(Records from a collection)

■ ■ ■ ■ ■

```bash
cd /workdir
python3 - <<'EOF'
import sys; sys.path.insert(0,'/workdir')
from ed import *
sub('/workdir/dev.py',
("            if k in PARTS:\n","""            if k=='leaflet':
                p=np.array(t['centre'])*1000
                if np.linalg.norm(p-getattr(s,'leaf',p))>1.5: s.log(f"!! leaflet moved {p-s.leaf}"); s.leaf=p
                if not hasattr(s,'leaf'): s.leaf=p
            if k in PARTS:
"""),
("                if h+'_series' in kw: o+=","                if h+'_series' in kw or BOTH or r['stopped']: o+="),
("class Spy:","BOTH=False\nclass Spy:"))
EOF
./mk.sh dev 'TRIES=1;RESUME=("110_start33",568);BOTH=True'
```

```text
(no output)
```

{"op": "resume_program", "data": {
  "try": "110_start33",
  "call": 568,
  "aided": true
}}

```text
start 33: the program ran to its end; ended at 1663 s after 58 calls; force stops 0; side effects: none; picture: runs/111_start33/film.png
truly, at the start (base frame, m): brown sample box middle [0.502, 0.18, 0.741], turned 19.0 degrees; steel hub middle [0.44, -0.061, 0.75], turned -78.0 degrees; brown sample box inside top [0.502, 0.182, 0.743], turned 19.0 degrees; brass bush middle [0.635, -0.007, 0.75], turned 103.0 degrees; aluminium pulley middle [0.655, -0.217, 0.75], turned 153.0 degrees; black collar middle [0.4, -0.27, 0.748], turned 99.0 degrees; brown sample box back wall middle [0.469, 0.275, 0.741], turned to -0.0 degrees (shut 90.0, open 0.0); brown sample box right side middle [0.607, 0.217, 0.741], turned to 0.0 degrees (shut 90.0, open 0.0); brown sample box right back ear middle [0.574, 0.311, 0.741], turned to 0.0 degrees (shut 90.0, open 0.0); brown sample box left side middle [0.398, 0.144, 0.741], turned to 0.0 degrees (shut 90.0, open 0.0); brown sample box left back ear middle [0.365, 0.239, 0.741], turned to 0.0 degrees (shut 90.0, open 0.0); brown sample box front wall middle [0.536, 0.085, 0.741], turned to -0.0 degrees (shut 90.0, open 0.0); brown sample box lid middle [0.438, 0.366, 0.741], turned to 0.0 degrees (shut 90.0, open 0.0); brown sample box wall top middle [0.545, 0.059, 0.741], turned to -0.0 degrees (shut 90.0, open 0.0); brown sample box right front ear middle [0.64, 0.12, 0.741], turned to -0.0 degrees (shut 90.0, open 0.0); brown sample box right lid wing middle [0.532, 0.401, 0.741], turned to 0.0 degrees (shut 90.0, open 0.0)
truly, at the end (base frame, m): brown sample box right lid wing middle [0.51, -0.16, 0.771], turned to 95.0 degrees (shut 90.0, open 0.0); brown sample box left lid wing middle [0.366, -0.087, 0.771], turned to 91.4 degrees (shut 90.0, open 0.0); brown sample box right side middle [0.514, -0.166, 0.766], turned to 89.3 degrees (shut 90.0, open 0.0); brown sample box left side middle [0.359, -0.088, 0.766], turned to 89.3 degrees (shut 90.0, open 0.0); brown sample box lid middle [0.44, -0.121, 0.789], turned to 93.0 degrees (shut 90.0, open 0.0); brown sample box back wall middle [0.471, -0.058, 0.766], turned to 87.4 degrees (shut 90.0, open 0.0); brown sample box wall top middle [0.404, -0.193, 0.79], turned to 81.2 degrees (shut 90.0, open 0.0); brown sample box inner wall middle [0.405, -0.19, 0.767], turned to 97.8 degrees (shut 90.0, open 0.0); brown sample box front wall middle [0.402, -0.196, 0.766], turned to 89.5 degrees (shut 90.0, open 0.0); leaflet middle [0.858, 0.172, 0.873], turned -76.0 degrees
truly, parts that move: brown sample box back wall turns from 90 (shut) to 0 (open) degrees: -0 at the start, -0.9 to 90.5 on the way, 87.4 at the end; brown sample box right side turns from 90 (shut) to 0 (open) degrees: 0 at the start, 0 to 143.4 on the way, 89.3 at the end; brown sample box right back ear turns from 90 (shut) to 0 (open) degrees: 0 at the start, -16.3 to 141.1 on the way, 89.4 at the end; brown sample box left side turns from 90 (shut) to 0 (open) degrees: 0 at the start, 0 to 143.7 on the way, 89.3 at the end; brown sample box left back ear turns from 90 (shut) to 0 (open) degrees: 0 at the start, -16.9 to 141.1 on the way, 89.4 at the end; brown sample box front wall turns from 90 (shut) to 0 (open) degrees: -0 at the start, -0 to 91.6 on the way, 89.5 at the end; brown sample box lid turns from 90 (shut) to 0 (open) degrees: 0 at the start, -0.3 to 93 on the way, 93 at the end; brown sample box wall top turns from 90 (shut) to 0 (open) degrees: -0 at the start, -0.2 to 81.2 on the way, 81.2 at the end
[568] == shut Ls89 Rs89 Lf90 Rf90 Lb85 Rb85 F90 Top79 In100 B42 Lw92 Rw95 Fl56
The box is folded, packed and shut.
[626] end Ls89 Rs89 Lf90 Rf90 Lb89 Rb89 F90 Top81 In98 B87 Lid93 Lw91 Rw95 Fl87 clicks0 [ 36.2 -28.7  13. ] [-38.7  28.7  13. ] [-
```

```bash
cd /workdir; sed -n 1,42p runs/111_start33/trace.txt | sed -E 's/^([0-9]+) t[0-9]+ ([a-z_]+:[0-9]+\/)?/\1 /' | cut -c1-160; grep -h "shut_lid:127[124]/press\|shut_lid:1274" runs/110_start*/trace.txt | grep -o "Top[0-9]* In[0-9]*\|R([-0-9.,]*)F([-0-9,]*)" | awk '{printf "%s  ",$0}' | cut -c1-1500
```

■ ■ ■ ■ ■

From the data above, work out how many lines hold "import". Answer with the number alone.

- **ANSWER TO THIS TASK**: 2